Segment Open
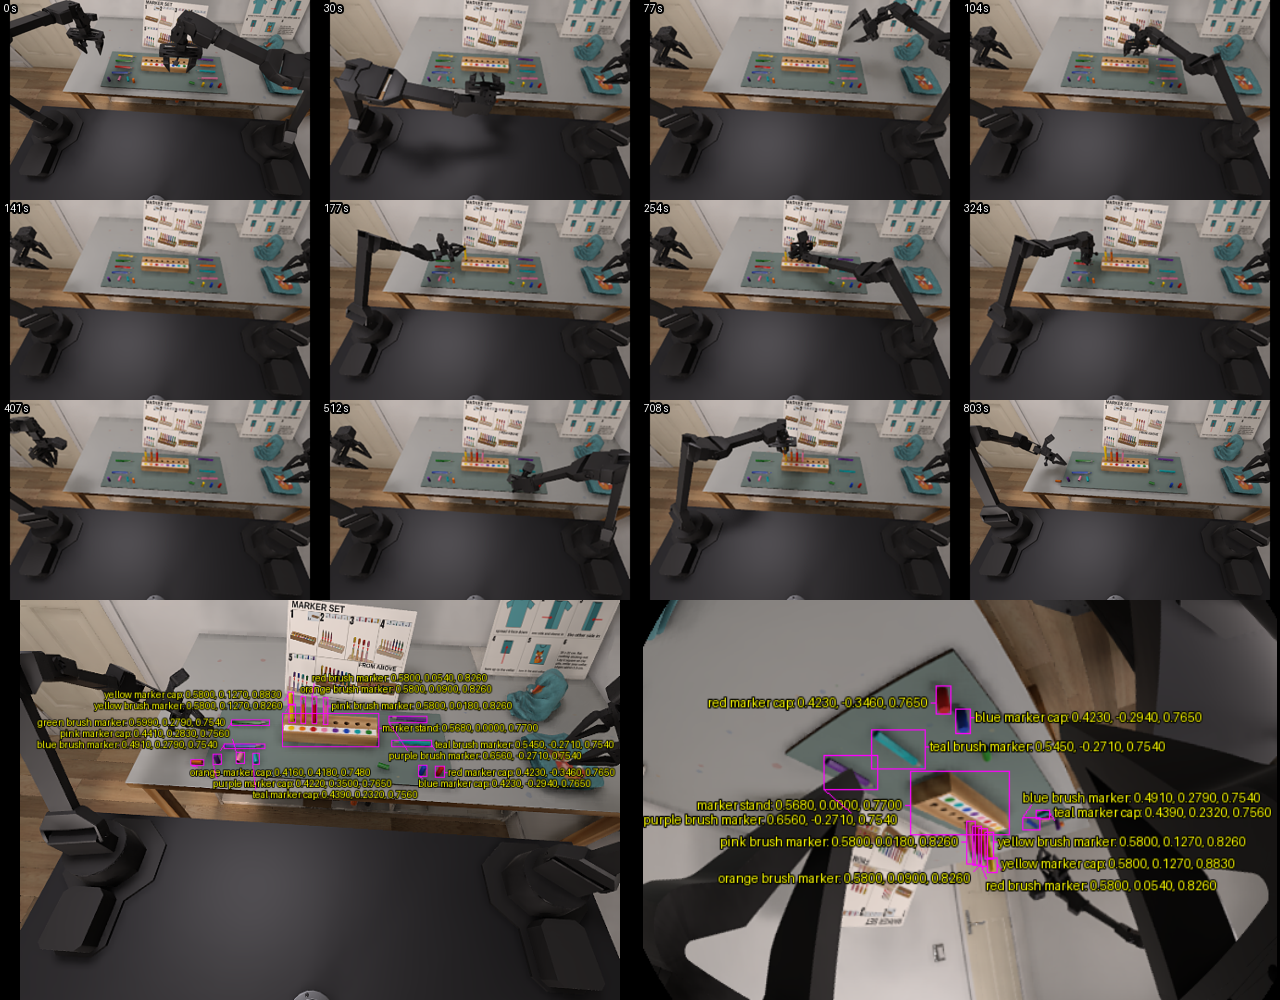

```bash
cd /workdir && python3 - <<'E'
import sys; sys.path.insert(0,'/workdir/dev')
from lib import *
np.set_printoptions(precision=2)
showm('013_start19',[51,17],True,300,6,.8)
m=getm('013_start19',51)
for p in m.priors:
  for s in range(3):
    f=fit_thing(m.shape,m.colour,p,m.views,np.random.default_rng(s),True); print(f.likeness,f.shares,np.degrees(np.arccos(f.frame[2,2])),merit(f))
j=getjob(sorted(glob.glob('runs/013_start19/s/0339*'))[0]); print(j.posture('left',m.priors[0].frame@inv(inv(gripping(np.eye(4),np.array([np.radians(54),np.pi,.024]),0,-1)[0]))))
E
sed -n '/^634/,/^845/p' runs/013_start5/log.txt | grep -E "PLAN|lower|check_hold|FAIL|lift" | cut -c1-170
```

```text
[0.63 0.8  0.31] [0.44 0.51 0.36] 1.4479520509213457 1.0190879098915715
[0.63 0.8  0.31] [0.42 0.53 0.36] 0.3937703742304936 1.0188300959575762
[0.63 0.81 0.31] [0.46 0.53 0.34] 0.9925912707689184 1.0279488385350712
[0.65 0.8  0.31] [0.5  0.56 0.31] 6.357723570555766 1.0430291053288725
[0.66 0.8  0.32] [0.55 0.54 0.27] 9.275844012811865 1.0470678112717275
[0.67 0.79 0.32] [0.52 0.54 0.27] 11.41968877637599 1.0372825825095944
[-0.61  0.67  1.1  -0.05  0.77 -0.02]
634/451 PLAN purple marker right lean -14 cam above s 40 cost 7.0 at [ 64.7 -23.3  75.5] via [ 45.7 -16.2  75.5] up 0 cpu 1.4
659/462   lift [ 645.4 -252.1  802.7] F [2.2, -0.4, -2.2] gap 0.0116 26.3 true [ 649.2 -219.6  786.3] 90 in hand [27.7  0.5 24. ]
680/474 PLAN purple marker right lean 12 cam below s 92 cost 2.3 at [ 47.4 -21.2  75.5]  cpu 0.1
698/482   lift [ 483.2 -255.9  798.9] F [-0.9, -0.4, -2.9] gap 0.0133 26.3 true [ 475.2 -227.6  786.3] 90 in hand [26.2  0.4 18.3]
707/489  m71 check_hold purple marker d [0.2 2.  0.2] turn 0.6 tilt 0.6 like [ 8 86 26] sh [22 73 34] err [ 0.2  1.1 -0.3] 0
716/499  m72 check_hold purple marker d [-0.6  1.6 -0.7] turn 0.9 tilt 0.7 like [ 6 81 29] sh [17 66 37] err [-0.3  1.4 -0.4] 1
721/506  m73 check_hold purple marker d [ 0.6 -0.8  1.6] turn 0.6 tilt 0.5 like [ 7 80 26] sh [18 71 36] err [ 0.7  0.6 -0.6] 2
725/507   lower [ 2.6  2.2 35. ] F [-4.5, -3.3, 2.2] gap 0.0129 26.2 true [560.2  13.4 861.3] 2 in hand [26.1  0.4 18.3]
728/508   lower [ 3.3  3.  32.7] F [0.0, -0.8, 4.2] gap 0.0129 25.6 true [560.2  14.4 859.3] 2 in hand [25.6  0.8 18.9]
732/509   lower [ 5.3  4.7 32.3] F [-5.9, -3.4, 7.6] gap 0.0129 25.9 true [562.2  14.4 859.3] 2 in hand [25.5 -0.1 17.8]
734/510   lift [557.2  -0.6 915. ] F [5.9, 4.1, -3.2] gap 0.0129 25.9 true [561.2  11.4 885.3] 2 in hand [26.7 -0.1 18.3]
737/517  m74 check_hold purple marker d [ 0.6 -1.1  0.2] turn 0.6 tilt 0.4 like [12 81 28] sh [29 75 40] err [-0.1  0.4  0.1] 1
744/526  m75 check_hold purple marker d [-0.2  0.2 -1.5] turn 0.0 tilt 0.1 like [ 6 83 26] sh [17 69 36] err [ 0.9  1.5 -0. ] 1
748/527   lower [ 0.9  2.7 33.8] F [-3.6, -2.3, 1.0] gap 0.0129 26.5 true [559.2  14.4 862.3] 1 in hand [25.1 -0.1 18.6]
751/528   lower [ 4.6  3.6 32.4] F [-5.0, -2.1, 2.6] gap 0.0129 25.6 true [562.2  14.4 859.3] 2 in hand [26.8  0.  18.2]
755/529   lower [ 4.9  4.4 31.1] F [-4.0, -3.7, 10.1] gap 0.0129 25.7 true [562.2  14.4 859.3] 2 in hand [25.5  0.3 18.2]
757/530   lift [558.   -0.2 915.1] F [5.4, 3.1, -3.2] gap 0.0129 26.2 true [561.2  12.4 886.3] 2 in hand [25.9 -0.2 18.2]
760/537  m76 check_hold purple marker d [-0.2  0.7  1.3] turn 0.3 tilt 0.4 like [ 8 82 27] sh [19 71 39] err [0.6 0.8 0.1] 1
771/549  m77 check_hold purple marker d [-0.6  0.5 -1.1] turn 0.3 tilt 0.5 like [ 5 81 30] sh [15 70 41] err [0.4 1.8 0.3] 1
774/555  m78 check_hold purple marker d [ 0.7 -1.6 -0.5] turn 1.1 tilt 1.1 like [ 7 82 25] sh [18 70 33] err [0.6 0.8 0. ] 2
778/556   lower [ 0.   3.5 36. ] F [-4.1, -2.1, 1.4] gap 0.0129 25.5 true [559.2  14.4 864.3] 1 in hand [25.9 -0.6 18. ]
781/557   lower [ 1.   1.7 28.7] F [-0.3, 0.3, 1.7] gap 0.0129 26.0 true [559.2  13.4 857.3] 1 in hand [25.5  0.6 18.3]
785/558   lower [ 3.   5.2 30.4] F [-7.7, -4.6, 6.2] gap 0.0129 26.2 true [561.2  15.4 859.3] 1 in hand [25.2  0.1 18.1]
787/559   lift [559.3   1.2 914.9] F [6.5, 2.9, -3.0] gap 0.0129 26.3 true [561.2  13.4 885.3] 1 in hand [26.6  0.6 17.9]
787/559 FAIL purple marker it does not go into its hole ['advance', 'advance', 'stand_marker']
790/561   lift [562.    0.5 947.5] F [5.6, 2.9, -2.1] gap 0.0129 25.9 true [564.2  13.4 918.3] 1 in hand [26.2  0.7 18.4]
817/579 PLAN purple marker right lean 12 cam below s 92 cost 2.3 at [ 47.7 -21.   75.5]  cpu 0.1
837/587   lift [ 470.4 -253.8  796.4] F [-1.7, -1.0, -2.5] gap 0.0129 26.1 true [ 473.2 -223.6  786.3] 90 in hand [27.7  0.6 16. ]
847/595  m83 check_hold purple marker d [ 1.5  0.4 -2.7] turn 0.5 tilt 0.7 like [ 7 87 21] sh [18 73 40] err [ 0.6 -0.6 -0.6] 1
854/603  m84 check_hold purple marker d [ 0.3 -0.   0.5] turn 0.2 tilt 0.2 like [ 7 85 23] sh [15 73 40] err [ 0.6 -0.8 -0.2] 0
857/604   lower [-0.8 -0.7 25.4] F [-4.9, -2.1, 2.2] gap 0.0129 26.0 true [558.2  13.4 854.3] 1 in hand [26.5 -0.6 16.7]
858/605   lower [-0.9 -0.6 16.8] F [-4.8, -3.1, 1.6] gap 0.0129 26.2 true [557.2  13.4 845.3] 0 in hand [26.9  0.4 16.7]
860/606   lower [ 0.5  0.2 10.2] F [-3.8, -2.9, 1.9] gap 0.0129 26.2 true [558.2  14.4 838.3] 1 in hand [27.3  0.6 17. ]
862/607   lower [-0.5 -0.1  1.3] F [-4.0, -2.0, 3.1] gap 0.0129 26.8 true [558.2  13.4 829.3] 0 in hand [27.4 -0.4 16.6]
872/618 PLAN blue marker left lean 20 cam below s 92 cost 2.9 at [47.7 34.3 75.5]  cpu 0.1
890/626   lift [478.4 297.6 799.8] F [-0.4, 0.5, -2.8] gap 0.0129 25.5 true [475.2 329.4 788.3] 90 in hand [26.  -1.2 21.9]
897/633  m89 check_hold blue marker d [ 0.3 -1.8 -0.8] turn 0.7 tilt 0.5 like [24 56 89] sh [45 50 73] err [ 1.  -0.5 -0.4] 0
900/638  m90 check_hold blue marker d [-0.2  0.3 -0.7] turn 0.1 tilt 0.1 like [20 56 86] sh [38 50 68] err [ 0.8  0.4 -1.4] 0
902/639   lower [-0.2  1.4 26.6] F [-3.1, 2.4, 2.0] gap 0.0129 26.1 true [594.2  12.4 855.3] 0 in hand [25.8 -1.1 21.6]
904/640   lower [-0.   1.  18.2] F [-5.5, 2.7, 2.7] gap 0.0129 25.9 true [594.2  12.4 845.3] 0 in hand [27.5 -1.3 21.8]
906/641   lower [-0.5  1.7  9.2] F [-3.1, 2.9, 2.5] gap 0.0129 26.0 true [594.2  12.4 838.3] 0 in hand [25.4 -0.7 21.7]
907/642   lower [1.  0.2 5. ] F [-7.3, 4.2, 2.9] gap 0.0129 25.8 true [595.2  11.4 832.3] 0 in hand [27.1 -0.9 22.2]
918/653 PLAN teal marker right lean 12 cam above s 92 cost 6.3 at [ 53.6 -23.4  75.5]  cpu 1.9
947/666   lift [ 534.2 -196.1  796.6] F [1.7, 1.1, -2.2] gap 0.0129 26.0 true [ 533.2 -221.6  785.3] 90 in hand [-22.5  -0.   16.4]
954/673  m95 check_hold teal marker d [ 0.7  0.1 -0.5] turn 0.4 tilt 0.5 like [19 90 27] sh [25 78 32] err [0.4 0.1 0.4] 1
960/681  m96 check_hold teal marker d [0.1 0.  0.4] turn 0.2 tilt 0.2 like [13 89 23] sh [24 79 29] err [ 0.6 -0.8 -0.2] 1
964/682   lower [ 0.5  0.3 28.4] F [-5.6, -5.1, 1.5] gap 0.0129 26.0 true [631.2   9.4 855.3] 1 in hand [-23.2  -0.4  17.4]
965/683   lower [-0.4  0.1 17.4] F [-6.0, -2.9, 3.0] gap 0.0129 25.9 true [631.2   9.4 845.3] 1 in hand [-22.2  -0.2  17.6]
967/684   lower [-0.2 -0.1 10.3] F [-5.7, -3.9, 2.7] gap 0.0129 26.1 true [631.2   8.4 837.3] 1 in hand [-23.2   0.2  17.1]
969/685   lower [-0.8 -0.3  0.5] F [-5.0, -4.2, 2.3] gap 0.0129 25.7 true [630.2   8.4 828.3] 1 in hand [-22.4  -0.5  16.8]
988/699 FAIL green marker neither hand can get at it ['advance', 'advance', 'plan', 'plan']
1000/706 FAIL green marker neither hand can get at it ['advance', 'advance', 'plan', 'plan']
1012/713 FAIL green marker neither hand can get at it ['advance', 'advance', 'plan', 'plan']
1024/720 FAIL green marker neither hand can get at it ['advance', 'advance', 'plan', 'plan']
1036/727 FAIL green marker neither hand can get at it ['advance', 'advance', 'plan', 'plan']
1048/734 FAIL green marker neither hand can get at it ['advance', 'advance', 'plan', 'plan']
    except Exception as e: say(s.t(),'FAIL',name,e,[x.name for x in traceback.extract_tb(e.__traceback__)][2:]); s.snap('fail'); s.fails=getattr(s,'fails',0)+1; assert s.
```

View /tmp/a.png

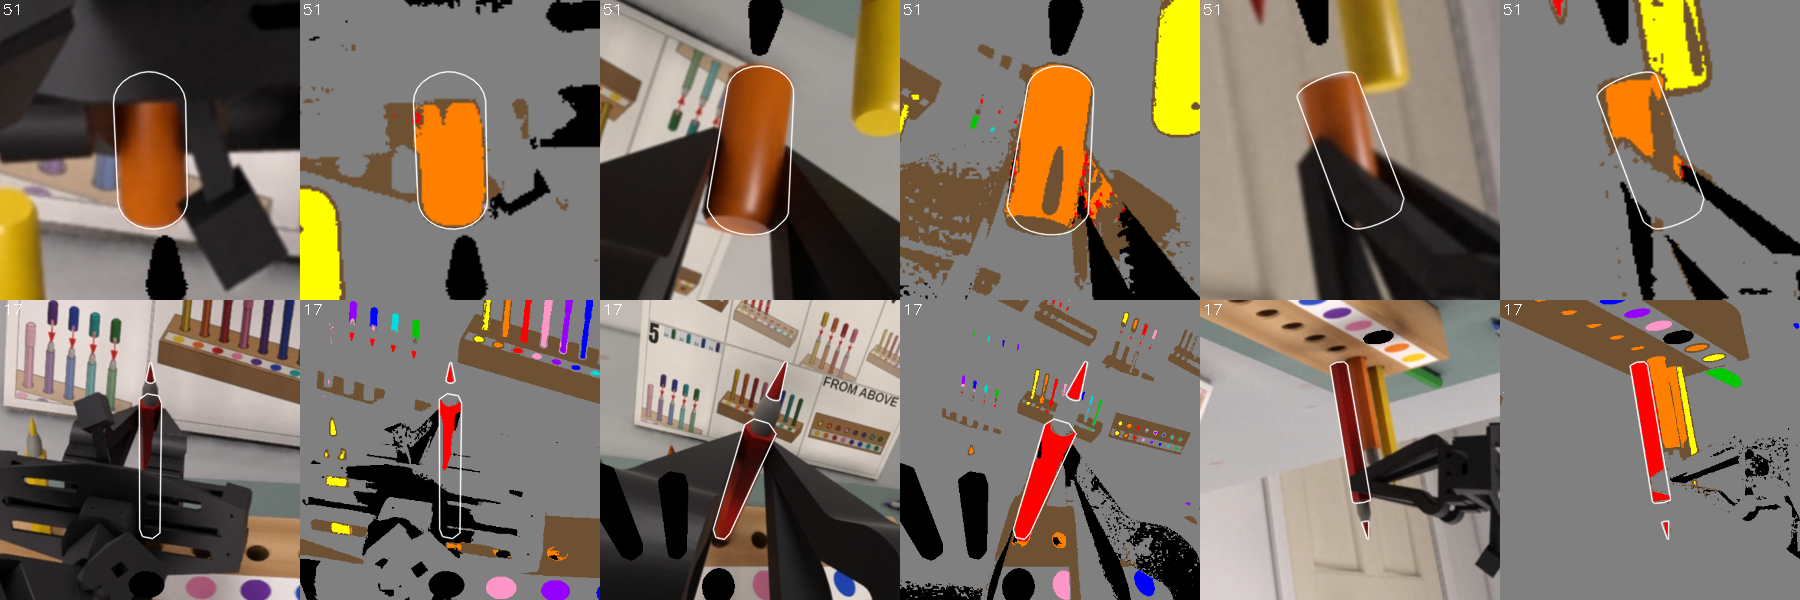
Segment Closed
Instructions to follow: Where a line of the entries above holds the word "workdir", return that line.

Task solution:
cd /workdir && python3 - <<'E'
import sys; sys.path.insert(0,'/workdir/dev')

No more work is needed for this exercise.